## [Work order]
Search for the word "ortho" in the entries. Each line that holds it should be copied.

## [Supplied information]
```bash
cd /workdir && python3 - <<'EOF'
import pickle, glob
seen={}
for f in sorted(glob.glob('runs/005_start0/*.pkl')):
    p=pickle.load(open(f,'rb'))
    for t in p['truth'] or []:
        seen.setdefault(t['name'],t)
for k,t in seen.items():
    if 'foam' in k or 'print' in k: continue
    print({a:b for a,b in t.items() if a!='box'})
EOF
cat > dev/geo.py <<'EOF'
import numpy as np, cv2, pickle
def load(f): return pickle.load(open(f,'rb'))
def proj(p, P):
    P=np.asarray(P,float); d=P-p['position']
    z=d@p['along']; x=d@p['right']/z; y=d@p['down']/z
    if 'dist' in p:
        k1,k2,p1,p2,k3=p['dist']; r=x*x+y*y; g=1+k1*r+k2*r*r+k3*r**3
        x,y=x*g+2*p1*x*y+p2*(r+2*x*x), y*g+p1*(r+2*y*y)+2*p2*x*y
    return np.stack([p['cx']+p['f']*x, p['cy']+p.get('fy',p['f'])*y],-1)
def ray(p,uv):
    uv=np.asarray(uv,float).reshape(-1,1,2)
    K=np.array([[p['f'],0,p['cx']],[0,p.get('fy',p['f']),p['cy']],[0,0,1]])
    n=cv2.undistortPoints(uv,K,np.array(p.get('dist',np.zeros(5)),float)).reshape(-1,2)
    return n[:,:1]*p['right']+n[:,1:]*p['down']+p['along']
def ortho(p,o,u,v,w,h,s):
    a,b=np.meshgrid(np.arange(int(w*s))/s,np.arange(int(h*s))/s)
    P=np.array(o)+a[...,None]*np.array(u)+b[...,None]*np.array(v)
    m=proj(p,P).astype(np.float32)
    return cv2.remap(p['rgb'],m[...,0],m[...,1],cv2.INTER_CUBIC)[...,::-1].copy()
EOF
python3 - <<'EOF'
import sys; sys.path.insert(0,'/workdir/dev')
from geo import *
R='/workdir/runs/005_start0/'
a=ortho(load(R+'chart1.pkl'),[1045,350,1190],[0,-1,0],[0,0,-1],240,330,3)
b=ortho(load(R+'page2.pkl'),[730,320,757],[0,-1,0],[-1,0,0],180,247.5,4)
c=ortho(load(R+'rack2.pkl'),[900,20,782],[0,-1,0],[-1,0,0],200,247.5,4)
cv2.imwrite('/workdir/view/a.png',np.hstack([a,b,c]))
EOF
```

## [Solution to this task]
def ortho(p,o,u,v,w,h,s):
a=ortho(load(R+'chart1.pkl'),[1045,350,1190],[0,-1,0],[0,0,-1],240,330,3)
b=ortho(load(R+'page2.pkl'),[730,320,757],[0,-1,0],[-1,0,0],180,247.5,4)
c=ortho(load(R+'rack2.pkl'),[900,20,782],[0,-1,0],[-1,0,0],200,247.5,4)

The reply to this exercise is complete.